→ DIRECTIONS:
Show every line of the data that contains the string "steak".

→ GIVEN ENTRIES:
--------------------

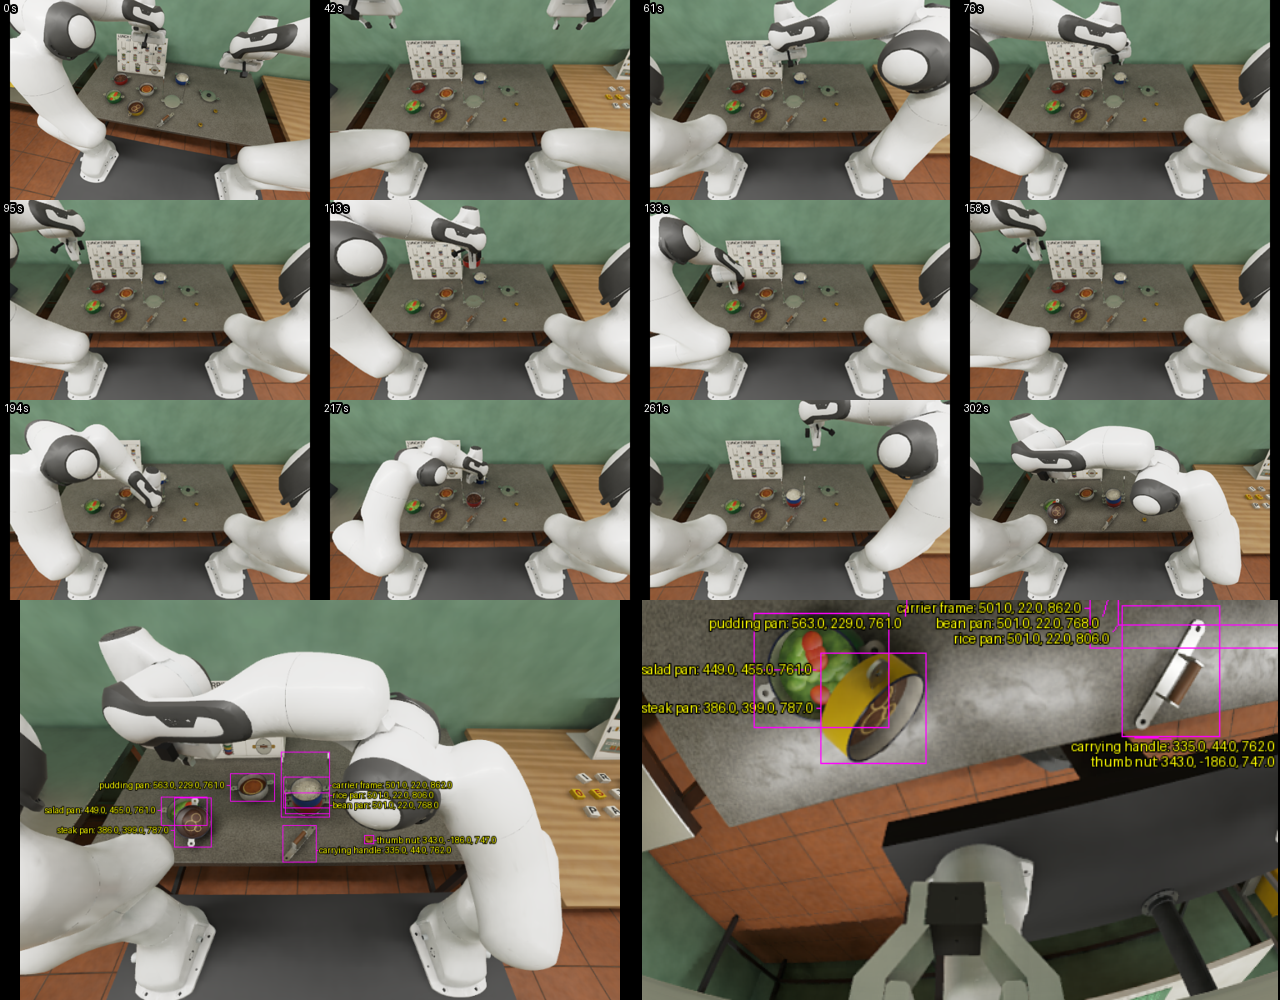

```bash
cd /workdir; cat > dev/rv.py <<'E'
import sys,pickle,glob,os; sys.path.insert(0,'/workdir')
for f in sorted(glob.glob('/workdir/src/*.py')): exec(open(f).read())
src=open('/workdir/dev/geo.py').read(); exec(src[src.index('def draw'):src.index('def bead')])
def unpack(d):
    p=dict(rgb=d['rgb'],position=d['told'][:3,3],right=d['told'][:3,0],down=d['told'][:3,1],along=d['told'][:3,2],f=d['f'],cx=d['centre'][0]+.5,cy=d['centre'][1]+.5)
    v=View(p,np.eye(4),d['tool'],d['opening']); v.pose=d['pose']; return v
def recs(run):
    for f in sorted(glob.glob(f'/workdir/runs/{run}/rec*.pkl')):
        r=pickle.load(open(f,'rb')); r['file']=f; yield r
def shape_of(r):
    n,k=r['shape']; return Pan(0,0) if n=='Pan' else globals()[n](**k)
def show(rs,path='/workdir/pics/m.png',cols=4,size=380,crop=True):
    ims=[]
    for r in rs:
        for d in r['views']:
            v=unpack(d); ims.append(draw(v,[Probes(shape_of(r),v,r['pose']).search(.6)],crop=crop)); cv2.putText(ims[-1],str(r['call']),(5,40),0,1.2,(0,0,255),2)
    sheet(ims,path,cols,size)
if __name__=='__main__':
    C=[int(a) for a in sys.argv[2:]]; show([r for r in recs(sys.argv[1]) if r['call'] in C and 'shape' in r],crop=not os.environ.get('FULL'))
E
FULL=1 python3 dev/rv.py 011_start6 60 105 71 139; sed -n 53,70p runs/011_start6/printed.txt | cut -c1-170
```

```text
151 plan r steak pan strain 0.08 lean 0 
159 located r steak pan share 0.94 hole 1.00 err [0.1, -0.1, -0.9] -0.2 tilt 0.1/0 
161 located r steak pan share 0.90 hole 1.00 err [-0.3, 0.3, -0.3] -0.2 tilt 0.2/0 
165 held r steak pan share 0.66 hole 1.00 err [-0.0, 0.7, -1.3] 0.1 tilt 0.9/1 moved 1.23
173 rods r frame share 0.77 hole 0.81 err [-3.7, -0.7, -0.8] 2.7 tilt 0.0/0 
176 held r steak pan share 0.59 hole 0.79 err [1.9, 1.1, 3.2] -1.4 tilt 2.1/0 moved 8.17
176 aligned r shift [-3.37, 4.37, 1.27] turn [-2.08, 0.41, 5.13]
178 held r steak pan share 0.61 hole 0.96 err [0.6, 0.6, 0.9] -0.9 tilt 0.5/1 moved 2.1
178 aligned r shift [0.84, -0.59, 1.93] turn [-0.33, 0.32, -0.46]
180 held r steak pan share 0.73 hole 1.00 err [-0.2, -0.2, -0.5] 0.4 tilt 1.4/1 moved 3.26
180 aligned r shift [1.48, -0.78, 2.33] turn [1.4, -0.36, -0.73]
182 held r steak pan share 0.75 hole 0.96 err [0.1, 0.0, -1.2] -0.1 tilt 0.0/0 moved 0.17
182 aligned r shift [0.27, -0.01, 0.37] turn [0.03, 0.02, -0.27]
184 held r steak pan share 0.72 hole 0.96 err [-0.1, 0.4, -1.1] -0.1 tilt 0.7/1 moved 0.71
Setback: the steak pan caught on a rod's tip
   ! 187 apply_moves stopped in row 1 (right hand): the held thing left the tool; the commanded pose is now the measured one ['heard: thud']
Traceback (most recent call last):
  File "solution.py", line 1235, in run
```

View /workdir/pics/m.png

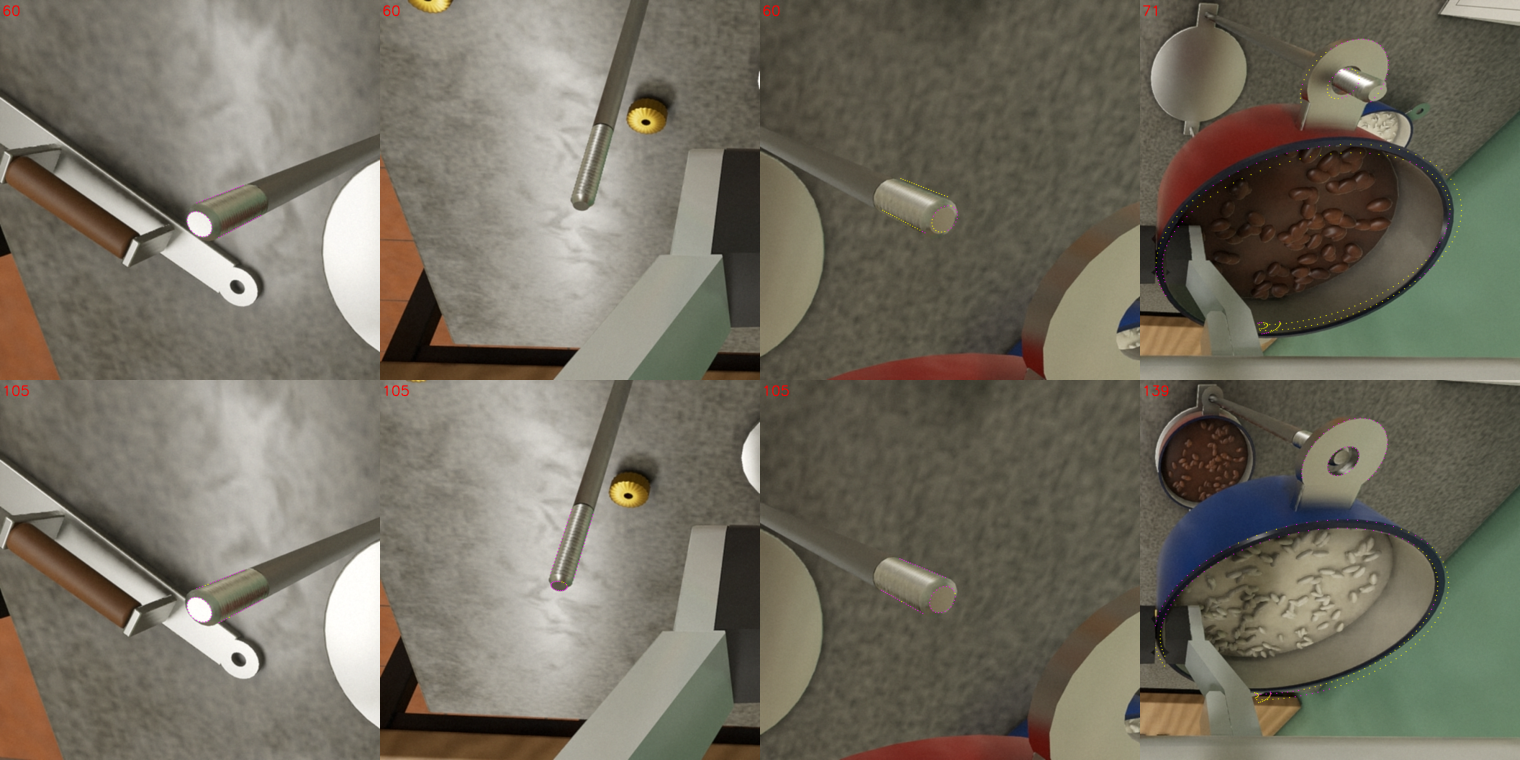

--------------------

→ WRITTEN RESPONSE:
151 plan r steak pan strain 0.08 lean 0 
159 located r steak pan share 0.94 hole 1.00 err [0.1, -0.1, -0.9] -0.2 tilt 0.1/0 
161 located r steak pan share 0.90 hole 1.00 err [-0.3, 0.3, -0.3] -0.2 tilt 0.2/0 
165 held r steak pan share 0.66 hole 1.00 err [-0.0, 0.7, -1.3] 0.1 tilt 0.9/1 moved 1.23
176 held r steak pan share 0.59 hole 0.79 err [1.9, 1.1, 3.2] -1.4 tilt 2.1/0 moved 8.17
178 held r steak pan share 0.61 hole 0.96 err [0.6, 0.6, 0.9] -0.9 tilt 0.5/1 moved 2.1
180 held r steak pan share 0.73 hole 1.00 err [-0.2, -0.2, -0.5] 0.4 tilt 1.4/1 moved 3.26
182 held r steak pan share 0.75 hole 0.96 err [0.1, 0.0, -1.2] -0.1 tilt 0.0/0 moved 0.17
184 held r steak pan share 0.72 hole 0.96 err [-0.1, 0.4, -1.1] -0.1 tilt 0.7/1 moved 0.71
Setback: the steak pan caught on a rod's tip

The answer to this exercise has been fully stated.